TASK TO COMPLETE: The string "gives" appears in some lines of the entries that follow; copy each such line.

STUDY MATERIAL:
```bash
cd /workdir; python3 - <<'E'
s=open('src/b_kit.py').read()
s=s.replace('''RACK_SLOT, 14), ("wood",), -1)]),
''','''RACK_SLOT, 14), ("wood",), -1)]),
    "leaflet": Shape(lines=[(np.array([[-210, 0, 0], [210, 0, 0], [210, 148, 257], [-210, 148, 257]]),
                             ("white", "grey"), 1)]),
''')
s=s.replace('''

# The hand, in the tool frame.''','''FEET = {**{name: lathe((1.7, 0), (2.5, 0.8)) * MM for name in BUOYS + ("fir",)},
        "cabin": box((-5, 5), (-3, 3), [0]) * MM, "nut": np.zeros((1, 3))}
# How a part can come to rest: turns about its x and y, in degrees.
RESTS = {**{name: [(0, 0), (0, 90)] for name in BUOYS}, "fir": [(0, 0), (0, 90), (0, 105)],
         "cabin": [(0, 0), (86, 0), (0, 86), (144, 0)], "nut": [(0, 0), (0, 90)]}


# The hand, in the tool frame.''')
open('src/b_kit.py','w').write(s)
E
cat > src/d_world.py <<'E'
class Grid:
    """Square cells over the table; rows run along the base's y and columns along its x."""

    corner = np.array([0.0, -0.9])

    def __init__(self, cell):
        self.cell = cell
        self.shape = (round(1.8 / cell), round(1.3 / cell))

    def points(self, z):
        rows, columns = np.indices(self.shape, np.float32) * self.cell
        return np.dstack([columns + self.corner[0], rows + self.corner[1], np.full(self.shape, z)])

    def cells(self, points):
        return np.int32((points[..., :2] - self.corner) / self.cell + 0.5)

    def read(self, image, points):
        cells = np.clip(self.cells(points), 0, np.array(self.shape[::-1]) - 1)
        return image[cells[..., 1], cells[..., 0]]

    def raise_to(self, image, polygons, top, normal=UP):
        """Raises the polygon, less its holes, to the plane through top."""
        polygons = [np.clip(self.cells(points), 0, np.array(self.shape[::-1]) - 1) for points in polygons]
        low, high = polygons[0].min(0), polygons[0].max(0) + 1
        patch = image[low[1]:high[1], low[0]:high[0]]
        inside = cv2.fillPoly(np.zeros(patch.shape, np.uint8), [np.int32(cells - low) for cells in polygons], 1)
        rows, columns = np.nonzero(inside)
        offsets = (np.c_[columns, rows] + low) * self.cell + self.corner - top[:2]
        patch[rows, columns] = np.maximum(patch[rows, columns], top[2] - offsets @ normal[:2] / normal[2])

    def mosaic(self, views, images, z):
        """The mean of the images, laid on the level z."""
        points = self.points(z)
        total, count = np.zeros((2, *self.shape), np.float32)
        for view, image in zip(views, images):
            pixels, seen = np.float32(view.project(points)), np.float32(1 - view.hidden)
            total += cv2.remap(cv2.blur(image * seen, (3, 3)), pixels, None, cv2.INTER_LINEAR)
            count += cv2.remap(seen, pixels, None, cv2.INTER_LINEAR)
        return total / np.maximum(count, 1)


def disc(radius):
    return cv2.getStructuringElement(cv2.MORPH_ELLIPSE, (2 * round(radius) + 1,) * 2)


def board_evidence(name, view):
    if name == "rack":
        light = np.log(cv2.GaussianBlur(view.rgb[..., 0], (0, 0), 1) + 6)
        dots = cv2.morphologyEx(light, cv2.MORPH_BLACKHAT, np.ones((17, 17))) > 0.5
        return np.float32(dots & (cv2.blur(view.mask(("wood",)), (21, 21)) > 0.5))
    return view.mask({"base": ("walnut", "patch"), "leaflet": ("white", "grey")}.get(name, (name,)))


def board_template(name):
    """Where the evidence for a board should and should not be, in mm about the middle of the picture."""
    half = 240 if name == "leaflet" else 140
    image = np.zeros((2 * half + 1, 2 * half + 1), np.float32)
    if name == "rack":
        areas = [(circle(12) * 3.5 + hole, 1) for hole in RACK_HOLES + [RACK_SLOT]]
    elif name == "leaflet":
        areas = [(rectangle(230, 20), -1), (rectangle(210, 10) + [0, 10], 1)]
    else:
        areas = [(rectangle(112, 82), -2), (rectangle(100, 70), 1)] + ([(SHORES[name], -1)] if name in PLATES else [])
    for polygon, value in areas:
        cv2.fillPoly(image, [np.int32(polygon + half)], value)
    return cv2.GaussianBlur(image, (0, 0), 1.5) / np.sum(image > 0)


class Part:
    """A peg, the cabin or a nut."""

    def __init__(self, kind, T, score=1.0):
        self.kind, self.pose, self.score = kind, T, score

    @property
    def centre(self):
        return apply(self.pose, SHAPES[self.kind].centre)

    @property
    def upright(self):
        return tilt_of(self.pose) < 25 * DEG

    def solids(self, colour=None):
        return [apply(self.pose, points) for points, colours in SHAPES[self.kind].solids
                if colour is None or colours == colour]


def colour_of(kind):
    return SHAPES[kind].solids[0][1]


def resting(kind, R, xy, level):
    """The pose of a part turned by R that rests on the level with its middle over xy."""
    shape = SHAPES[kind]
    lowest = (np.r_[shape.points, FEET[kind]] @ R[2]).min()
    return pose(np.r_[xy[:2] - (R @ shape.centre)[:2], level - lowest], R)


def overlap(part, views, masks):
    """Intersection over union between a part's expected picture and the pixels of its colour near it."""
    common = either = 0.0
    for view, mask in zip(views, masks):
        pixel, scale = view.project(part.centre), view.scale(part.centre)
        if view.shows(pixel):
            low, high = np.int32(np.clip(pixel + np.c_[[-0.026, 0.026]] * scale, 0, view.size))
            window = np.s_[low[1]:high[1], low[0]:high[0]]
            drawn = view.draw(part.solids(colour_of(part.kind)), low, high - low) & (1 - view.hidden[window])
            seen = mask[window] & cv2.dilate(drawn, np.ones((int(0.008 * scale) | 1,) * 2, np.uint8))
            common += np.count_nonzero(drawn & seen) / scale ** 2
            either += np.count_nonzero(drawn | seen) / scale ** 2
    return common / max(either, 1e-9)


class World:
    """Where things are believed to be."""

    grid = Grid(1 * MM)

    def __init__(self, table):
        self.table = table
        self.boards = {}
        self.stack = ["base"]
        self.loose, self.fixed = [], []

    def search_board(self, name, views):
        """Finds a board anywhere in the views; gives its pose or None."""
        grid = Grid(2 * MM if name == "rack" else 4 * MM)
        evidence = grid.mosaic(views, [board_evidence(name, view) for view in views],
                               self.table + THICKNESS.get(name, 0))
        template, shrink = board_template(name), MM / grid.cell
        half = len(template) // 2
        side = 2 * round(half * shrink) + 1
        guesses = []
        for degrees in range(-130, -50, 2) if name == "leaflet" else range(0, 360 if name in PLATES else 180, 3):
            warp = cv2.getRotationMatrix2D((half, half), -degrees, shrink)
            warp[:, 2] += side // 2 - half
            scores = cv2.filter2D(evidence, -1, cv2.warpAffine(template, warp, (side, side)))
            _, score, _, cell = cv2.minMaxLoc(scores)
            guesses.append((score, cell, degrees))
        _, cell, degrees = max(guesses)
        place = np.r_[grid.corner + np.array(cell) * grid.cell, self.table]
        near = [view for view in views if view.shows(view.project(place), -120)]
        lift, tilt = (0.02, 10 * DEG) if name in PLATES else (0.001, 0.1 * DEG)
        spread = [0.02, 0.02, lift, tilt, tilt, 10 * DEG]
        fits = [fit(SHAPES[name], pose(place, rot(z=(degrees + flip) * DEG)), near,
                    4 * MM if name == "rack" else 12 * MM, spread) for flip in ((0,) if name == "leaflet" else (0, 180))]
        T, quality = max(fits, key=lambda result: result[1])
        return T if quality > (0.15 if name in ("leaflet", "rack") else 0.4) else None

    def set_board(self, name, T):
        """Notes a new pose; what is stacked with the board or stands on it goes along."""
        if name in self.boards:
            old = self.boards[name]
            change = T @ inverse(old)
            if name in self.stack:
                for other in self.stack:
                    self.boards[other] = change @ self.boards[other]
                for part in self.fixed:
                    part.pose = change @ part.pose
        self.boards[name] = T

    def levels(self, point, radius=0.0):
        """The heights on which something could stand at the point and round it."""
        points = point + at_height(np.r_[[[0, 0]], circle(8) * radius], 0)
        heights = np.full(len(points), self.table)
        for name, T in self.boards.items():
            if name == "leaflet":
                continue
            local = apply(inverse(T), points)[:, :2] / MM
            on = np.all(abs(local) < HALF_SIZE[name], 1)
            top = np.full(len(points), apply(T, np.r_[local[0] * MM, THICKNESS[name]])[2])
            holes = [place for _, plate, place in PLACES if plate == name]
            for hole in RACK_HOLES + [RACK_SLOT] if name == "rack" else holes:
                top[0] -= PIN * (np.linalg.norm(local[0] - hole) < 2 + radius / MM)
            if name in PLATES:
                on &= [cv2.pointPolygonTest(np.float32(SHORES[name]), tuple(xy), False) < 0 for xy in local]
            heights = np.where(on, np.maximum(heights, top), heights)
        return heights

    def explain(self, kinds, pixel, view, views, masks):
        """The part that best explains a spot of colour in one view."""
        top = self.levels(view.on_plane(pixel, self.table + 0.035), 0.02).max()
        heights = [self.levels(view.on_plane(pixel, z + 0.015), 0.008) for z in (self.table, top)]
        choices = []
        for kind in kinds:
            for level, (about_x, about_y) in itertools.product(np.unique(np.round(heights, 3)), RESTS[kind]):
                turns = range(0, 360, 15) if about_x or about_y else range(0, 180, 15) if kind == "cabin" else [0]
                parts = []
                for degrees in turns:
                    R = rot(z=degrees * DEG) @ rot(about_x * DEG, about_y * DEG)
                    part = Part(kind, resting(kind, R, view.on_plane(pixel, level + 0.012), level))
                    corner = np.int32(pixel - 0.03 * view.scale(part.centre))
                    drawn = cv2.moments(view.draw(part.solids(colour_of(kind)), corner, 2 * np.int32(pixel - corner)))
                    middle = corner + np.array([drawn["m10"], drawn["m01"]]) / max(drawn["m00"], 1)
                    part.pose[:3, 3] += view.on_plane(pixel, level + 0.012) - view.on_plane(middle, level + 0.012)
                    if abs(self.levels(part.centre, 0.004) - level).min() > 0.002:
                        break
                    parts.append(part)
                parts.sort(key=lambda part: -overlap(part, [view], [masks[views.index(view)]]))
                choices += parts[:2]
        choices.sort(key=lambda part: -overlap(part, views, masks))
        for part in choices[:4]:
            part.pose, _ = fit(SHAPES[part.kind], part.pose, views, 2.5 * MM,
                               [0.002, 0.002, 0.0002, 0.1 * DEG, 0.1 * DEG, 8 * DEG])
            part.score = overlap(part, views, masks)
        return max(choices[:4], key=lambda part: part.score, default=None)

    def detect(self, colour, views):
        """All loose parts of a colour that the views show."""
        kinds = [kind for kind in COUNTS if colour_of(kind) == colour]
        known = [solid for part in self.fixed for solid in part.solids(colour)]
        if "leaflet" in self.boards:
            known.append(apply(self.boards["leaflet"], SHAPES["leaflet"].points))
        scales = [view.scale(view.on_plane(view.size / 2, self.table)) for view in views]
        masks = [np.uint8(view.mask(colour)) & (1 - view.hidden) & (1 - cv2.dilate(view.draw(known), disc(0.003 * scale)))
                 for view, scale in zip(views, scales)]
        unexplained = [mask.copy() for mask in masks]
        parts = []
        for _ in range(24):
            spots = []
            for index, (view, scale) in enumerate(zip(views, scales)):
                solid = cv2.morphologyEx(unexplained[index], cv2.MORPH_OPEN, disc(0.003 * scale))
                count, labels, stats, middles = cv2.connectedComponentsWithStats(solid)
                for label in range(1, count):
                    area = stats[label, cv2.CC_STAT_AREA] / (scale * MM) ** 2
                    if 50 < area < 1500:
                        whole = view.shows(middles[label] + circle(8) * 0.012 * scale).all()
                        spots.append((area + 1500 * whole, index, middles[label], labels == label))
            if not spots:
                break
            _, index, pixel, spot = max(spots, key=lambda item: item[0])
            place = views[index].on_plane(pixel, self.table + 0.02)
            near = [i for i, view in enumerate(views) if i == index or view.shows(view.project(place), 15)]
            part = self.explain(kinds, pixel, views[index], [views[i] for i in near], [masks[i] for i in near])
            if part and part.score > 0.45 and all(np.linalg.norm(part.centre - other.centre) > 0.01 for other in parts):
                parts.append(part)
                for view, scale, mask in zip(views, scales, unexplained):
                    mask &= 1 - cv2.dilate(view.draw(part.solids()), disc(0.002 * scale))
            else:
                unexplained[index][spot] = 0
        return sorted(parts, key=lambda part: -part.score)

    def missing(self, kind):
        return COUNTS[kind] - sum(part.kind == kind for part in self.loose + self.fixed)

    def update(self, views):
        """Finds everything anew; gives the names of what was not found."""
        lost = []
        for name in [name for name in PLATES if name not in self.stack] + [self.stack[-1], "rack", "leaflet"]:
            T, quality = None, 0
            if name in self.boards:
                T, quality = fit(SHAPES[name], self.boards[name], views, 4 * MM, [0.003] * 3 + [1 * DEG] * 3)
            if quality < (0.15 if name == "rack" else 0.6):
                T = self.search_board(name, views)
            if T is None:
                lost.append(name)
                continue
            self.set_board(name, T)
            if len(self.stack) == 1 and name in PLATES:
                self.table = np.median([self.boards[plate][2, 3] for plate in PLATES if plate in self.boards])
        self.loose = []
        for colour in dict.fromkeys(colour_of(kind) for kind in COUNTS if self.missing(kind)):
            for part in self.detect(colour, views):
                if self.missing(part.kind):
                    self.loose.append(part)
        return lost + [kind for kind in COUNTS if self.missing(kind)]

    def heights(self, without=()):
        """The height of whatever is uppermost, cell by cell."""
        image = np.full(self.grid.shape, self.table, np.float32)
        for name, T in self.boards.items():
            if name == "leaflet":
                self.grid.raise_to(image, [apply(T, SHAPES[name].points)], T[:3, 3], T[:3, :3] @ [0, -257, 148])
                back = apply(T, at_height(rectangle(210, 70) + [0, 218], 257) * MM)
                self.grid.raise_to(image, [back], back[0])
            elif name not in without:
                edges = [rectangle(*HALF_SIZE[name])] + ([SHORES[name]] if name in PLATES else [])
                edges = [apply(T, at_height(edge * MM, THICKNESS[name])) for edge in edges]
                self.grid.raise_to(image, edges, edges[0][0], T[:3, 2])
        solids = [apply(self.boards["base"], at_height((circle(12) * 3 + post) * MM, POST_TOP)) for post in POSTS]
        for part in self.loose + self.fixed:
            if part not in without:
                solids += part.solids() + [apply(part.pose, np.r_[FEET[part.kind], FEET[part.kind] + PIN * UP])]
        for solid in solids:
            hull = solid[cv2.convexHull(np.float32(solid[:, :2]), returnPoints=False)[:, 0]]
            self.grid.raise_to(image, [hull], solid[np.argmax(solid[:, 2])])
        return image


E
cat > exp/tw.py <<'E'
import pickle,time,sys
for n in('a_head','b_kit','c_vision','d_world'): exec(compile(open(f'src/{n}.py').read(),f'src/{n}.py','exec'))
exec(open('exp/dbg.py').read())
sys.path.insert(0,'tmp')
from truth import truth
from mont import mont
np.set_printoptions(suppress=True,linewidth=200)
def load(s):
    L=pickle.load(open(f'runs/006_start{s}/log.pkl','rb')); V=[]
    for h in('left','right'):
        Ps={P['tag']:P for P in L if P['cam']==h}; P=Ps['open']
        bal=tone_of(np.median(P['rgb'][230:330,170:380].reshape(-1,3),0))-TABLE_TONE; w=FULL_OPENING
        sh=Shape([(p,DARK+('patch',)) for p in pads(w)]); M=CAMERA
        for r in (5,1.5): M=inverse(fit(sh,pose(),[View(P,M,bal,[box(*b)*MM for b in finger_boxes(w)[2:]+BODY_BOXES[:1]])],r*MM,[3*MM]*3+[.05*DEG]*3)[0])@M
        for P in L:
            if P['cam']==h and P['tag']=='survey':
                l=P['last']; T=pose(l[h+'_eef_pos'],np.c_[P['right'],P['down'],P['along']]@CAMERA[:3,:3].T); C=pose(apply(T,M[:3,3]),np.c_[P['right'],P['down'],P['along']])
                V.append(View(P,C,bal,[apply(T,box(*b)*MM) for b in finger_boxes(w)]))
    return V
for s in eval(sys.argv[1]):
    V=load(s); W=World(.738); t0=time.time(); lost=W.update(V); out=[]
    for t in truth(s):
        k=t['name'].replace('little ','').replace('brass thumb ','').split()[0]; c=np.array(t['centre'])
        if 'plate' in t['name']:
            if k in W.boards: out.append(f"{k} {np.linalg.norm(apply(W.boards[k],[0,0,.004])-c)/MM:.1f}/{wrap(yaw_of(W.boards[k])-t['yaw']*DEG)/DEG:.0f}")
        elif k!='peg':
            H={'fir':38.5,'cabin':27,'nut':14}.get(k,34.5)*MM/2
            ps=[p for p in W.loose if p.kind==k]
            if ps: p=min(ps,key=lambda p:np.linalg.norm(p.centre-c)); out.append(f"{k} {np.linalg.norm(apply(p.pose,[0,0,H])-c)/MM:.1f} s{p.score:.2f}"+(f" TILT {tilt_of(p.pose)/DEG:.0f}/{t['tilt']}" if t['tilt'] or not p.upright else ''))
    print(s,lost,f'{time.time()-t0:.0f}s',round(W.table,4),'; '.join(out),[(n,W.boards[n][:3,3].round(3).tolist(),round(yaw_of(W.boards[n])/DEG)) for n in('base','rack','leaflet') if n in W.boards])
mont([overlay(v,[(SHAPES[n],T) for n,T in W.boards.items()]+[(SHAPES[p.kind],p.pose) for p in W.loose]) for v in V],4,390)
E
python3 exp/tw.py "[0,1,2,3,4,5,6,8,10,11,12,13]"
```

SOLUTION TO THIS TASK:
        """Finds a board anywhere in the views; gives its pose or None."""
        """Finds everything anew; gives the names of what was not found."""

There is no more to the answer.